Uma das coisas mais legais de assistir esportes pela TV é poder sentir o ambiente da torcida no estádio (ou ginásio, no caso de vôlei ou basquete). Infelizmente, no Brasil muitos torcedores não podem ir aos estádios, por motivos de segurança. A tecnologia, porém, resolve o problema colocando o som da torcida dentro da sua sala.
Para ampliar o impacto dos sons em torno do jogo, os fabricantes de TVs desenvolveram uma série de softwares, muitos deles hoje comandados por algoritmos de IA. Com eles, é possível:
*Separar os sons da narração, da torcida e aqueles captados dentro do campo (ou da quadra);
*Gerenciar esses fluxos de áudio como arquivos digitais separados;

*Permitir que a narração continue inteligível mesmo nos momentos de maior barulho da torcida;
*Fazer os devidos ajustes em tempo real, via algoritmos.
Como atuam os algoritmos de áudio
Recentemente, a Samsung lançou, por exemplo, o “Modo Estádio” para dar ao usuário a chance dele mesmo fazer os ajustes conforme suas preferências. Acionando esse recurso, o processador da TV passa a atuar de forma dinâmica sobre cada uma das fontes de áudio numa transmissão: narração, sons do campo e os que vêm da torcida.

Numa TV sem IA, esses sons aparecem misturados e não é possível modificá-los. Se há muito barulho na sala, por exemplo, perde-se parte da narração. Isso pode até ser bom, considerando o nível atual dos narradores, mas compromete a experiência. TVs com IA possuem sensores que identificam os ruídos no ambiente e ativam os algoritmos para subir a voz do narrador nesses momentos.
Mas não é apenas a Samsung. Todos os fabricantes que vêm lançando TVs com IA utilizam esse tipo de software. A diferença está no processador, que pode ser diferente (com mais ou menos eficiência) de uma marca para outra.
Maior imersão sonora

Como acontece nos filmes ou na música, o objetivo desses avanços é proporcionar ao usuário a maior imersão possível no conteúdo que está assistindo. Isso é feito através de ferramentas como reforço de reverberação ambiente, um tipo de processamento que utiliza referências espaciais. No caso de futebol, esse recurso recria na TV o som ambiente com base em medições já feitas em estádios.
Outra ferramenta de áudio interessante é o que se conhece por phase shaping, algo como “modelagem de fase”. São algoritmos que manipulam as ondas sonoras para corrigir cancelamentos entre elas, acentuar os efeitos de eco que são comuns em estádios ou ampliar a sensação de envolvimento, com o som vindo de todos os lados.

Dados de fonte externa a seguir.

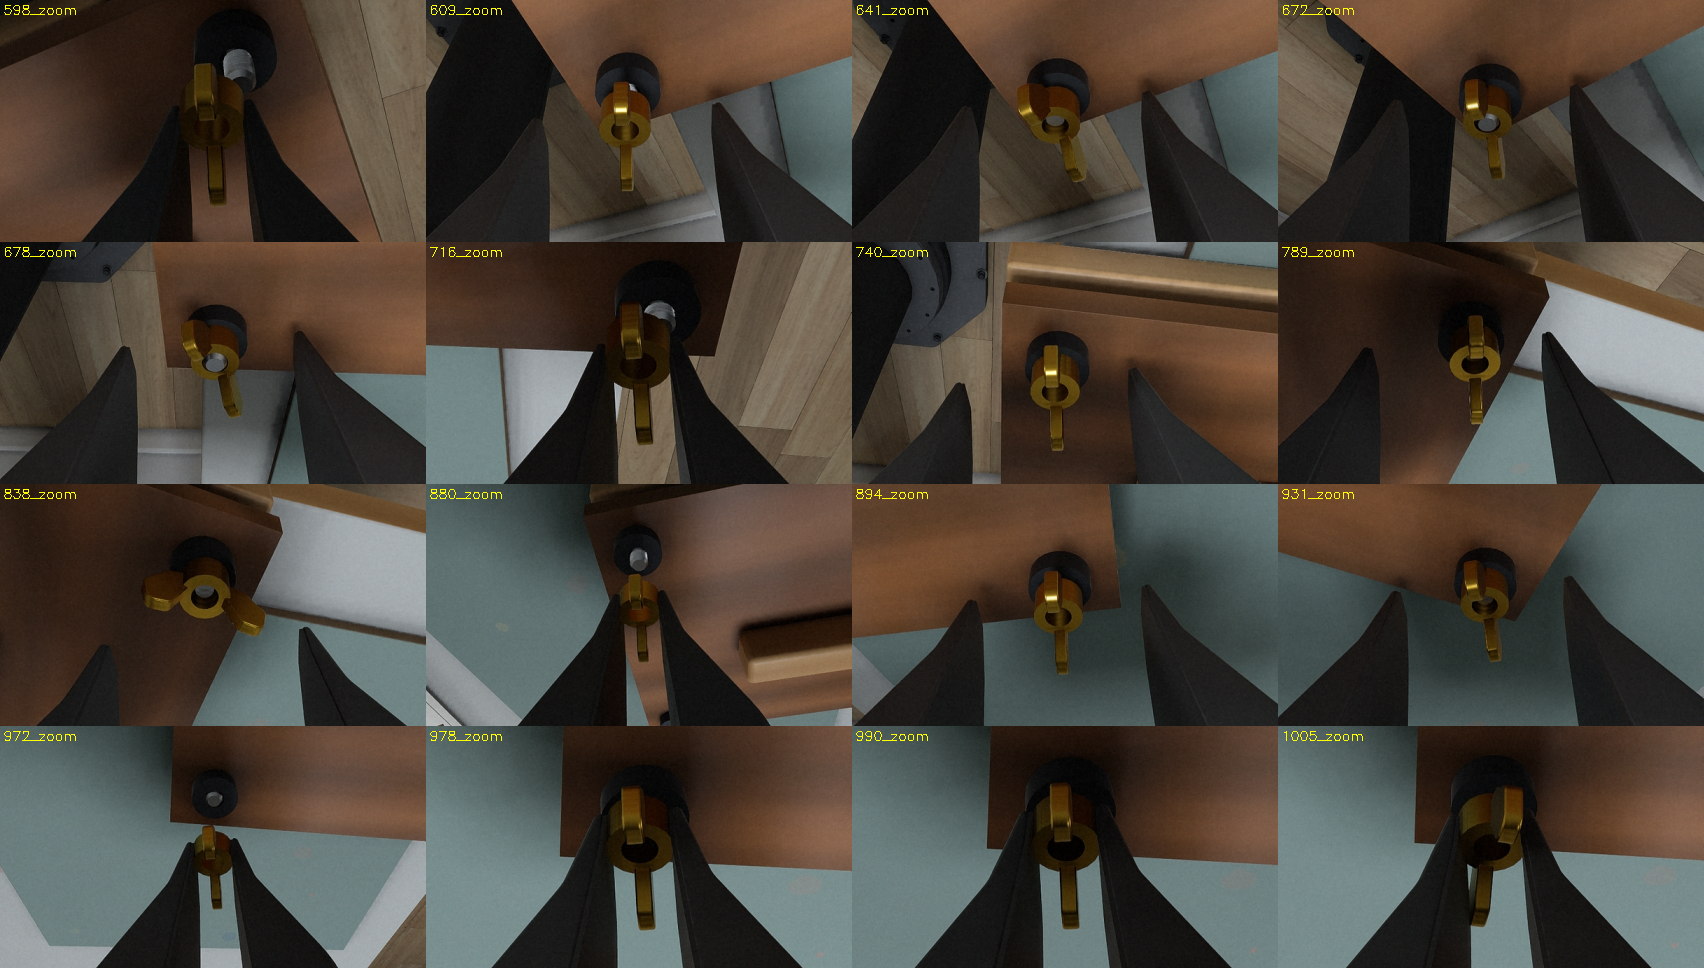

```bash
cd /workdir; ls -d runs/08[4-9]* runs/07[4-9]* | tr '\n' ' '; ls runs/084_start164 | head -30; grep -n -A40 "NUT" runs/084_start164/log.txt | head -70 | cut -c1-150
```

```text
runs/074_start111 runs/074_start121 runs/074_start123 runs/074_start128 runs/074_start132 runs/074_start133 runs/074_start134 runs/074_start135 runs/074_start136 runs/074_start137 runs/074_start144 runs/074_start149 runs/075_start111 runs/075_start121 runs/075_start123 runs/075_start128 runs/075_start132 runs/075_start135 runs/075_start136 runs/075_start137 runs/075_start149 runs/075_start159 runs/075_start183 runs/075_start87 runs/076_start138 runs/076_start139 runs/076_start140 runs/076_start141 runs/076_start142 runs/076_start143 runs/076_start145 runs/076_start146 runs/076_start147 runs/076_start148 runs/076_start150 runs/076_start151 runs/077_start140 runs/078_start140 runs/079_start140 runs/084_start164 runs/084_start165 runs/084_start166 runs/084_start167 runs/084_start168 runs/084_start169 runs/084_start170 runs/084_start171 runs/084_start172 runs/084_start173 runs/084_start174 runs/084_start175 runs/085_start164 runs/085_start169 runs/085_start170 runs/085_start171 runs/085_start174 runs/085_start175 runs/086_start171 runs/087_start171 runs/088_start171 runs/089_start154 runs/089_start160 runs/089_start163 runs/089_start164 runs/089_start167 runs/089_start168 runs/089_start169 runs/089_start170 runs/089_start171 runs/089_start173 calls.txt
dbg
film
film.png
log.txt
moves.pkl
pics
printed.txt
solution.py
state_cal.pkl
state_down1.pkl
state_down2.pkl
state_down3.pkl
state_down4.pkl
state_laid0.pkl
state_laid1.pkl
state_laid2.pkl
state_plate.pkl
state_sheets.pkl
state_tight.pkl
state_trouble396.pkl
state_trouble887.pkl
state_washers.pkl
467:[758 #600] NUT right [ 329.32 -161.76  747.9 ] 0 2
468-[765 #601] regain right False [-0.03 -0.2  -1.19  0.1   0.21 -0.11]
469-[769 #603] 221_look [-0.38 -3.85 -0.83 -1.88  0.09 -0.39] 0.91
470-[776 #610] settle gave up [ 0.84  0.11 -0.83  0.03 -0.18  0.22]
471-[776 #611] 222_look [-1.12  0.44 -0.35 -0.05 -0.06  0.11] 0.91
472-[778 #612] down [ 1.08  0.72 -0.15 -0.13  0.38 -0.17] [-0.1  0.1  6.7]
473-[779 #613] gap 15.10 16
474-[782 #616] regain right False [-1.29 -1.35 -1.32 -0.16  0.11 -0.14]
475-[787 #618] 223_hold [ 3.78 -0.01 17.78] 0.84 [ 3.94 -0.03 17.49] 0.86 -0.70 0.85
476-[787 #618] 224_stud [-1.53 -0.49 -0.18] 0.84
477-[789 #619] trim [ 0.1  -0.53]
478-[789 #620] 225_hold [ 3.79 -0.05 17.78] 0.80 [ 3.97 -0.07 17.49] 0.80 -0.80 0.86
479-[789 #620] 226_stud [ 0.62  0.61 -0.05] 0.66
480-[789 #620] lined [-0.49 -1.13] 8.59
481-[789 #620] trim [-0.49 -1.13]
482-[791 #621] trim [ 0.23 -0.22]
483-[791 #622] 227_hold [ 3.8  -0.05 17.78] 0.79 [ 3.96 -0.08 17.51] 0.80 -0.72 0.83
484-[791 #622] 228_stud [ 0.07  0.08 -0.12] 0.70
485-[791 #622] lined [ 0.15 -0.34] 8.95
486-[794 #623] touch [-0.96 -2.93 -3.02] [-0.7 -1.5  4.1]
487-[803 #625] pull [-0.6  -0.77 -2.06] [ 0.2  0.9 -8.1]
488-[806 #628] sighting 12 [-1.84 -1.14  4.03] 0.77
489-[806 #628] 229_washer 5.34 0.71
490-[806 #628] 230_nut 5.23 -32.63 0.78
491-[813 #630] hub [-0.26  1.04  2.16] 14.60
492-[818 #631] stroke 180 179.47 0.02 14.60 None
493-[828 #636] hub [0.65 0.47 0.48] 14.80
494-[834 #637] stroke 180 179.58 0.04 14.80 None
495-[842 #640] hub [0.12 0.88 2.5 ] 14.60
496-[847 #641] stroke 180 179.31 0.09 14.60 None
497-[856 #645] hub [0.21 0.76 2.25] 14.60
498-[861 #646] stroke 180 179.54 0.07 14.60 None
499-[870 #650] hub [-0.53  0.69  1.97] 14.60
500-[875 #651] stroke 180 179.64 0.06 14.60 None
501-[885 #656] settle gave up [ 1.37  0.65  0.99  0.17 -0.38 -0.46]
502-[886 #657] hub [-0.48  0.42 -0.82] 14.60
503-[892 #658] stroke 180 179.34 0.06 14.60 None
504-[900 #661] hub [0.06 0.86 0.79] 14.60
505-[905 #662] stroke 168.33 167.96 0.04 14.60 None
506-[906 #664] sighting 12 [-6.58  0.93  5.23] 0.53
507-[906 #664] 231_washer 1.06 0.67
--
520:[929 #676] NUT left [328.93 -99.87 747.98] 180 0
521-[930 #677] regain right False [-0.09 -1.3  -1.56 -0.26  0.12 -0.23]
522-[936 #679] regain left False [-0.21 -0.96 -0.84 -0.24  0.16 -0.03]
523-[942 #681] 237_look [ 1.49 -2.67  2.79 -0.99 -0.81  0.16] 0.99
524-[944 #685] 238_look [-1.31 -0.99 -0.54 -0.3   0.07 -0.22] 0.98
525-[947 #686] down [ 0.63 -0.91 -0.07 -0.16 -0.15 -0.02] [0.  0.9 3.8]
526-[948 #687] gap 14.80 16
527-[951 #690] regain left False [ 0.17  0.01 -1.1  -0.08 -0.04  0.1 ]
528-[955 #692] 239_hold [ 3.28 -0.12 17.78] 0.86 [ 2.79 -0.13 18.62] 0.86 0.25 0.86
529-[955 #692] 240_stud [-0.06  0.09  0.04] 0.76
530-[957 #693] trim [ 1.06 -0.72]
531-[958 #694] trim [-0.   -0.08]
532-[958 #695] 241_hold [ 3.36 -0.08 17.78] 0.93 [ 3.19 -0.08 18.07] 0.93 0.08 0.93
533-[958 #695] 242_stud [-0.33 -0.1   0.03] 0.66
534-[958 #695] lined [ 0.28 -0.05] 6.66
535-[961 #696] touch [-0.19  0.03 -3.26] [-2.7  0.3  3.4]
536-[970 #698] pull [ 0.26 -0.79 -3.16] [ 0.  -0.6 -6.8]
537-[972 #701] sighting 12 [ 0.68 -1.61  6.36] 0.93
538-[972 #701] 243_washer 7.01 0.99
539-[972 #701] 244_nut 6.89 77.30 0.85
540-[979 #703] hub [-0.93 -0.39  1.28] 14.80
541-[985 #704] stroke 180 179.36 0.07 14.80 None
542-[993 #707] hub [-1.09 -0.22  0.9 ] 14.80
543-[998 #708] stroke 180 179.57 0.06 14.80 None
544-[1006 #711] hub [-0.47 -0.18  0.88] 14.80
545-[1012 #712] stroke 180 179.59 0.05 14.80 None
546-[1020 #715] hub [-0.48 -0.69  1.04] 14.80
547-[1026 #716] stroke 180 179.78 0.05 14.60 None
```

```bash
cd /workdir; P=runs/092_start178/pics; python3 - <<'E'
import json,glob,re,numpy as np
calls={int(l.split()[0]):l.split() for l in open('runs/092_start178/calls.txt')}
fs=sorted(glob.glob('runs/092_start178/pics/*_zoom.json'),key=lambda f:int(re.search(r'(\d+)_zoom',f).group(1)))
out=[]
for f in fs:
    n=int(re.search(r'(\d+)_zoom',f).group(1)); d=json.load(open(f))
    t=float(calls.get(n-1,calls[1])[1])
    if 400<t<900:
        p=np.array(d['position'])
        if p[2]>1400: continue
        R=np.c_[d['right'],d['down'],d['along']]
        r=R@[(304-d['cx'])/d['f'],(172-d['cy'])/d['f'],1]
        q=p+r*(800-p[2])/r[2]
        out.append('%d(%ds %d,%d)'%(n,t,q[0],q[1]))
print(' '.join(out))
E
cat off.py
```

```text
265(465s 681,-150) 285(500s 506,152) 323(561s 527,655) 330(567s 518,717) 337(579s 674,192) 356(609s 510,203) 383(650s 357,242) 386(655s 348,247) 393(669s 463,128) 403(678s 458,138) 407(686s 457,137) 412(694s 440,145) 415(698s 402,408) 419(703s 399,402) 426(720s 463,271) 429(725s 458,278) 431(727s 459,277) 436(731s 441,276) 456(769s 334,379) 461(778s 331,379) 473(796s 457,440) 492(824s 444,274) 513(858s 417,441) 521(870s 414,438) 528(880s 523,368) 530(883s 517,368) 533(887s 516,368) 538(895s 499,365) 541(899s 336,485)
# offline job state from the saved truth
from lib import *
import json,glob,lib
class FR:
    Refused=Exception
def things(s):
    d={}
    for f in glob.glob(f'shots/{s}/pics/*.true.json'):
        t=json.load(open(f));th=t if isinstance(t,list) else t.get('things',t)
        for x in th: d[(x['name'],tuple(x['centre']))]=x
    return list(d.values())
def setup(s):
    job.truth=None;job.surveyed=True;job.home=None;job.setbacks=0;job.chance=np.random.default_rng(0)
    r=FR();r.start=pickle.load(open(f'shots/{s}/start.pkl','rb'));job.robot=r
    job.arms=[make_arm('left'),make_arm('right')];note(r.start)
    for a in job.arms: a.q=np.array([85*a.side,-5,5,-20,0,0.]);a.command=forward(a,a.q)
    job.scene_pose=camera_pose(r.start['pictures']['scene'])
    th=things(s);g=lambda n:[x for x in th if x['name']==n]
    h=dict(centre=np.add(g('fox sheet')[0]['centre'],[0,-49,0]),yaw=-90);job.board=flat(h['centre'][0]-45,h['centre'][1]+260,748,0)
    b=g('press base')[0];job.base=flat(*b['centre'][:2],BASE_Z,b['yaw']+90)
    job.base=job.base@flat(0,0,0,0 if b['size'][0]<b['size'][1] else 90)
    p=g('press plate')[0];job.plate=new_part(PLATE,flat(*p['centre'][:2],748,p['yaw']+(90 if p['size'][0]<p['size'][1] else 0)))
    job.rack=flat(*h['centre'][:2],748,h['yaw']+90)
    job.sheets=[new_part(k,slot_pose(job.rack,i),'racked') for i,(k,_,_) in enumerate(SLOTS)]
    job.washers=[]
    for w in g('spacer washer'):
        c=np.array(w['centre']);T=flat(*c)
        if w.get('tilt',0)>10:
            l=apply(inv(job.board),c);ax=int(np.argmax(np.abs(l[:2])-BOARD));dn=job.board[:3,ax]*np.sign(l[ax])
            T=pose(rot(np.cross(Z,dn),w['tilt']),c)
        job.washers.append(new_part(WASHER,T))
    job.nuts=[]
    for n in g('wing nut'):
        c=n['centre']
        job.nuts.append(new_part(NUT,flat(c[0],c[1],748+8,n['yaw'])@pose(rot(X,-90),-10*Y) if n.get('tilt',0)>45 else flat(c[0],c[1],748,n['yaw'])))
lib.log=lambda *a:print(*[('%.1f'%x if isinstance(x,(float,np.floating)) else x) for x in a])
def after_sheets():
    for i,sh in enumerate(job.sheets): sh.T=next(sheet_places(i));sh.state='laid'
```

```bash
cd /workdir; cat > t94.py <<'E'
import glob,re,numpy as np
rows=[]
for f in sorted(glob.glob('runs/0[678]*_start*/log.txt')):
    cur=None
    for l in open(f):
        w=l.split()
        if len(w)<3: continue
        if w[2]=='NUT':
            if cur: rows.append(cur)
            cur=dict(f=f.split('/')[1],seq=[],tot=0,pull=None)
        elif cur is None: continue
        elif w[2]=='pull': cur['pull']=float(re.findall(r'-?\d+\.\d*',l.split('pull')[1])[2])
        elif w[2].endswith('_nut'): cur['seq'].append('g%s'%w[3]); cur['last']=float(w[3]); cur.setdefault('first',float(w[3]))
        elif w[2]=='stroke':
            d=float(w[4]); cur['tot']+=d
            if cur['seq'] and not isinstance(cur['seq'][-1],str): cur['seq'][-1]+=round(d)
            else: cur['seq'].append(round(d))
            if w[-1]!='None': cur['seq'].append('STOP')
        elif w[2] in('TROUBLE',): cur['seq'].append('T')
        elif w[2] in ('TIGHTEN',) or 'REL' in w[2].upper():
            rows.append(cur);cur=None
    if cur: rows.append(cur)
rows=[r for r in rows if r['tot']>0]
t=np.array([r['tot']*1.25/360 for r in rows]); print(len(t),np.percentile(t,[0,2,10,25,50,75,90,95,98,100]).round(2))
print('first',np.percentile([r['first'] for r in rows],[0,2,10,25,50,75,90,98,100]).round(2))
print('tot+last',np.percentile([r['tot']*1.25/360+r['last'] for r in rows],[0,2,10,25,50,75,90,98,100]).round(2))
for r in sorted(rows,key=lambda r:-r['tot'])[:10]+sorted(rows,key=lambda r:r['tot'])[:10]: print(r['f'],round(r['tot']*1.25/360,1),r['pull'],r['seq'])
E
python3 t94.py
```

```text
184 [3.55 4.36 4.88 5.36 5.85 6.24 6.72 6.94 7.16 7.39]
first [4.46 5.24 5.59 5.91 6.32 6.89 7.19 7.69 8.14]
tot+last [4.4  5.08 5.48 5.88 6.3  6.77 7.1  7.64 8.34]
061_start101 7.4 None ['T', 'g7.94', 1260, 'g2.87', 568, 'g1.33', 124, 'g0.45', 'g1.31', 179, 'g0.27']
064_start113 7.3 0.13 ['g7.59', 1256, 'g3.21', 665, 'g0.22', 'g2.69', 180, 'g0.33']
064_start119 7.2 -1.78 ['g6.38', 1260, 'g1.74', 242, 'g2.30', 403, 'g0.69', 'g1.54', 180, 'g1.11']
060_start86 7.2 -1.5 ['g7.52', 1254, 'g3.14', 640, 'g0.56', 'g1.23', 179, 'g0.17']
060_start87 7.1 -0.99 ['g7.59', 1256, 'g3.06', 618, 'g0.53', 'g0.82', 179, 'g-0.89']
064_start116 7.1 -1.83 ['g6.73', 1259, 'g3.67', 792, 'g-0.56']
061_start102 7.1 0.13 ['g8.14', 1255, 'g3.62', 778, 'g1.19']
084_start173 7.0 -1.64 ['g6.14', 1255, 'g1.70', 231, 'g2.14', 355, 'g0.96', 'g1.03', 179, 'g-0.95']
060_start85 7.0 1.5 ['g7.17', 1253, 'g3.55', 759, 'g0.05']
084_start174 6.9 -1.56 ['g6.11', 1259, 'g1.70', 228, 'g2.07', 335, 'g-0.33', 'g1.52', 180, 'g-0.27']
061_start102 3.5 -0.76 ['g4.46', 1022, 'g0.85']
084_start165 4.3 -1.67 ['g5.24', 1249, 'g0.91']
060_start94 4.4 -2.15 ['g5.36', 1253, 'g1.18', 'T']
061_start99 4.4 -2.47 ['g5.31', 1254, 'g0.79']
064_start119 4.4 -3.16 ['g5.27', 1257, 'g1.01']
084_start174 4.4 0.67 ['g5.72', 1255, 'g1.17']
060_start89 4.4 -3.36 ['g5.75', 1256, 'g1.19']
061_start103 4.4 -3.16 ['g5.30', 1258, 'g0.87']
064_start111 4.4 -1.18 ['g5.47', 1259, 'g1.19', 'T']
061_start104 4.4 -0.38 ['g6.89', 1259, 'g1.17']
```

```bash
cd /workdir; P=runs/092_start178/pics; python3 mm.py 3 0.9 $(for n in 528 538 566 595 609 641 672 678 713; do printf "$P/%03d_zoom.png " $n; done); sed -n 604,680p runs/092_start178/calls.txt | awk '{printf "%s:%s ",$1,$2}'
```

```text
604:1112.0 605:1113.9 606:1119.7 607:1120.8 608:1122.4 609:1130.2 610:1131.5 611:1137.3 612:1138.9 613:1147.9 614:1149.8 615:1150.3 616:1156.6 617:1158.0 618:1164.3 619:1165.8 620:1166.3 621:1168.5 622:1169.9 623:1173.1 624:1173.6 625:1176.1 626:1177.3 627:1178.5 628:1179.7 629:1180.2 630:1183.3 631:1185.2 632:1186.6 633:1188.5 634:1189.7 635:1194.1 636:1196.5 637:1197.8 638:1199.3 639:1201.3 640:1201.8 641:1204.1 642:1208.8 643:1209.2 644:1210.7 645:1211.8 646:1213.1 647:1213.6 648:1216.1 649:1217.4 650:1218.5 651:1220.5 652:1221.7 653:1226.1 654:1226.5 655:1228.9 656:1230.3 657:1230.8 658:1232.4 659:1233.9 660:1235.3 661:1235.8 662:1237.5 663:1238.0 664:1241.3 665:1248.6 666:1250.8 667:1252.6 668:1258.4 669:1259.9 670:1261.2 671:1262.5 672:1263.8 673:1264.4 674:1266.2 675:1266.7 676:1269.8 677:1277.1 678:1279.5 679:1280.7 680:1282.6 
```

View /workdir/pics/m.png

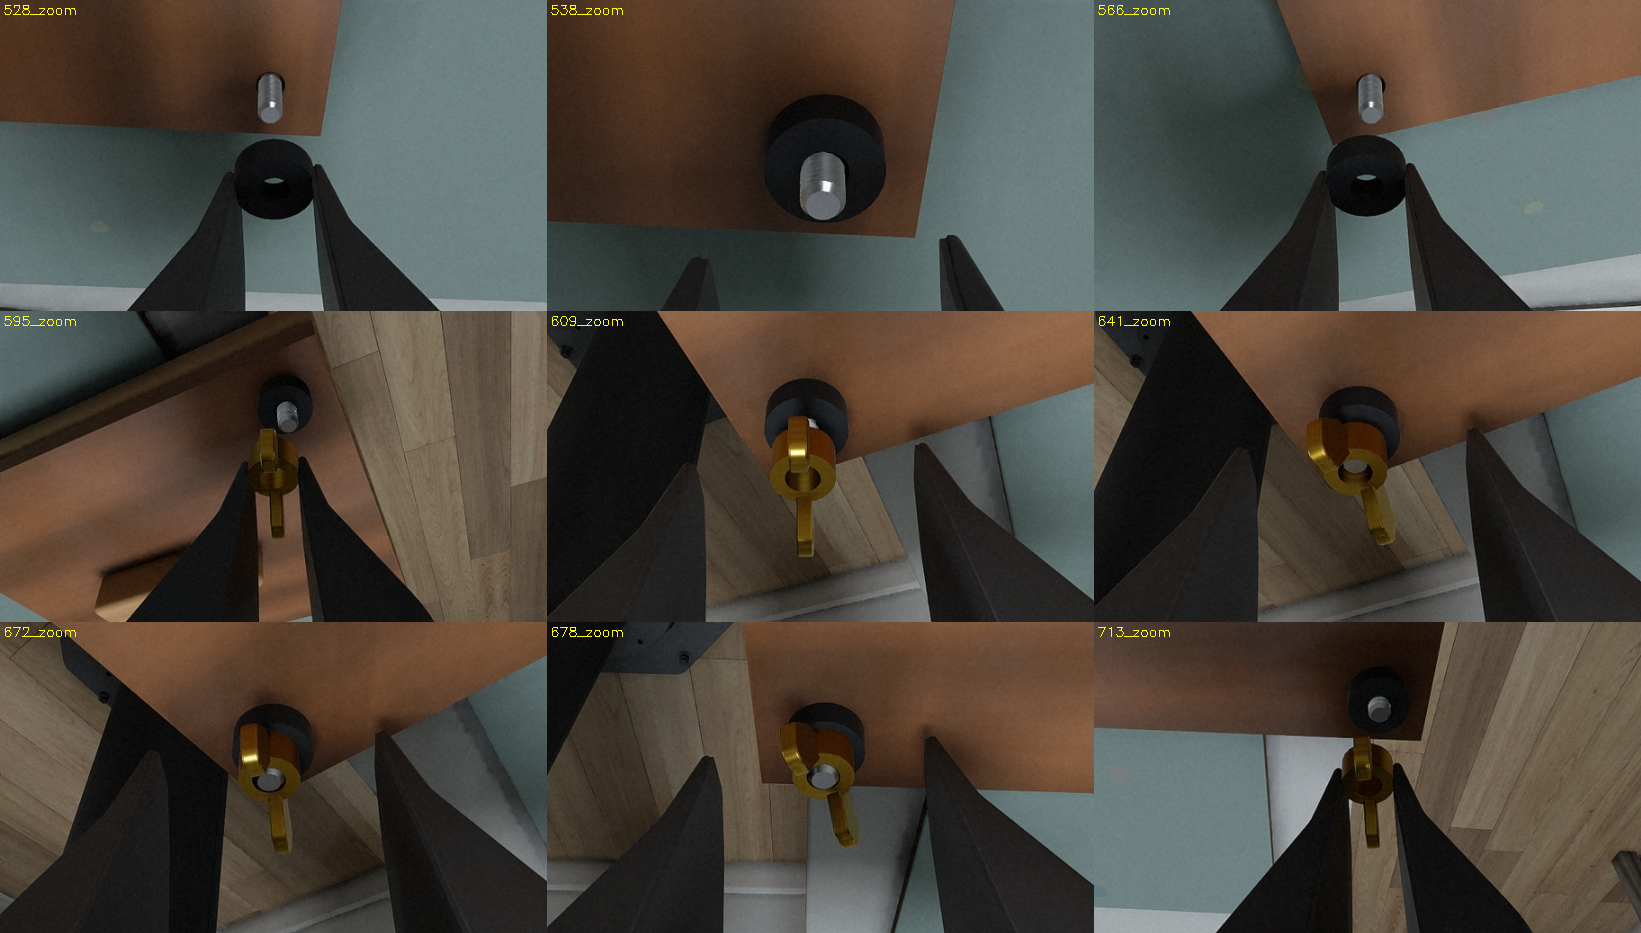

Aqui, é importante mencionar o uso de padrões de áudio imersivo, principalmente Dolby Atmos, nas transmissões esportivas. Emissoras como Globo e a TV Cultura-SP já vêm há alguns anos utilizando Atmos na cobertura de eventos. Nesta Copa do Mundo, também o SBT anunciou a novidade (veja aqui), que tende a se tornar comum com a chegada da TV 3.0.
Com processamento digital, ficou mais fácil para as emissoras introduzirem áudio imersivo em suas transmissões. Cada som é convertido em conjuntos de bits que os profissionais chamam objetos de áudio. E esses objetos podem ser distribuídos no ambiente do usuário, ao utilizar uma TV compatível.
E nunca é demais lembrar: quem puder ligar sua TV a uma soundbar ou receiver Dolby Atmos perceberá tudo isso de forma mais clara e envolvente.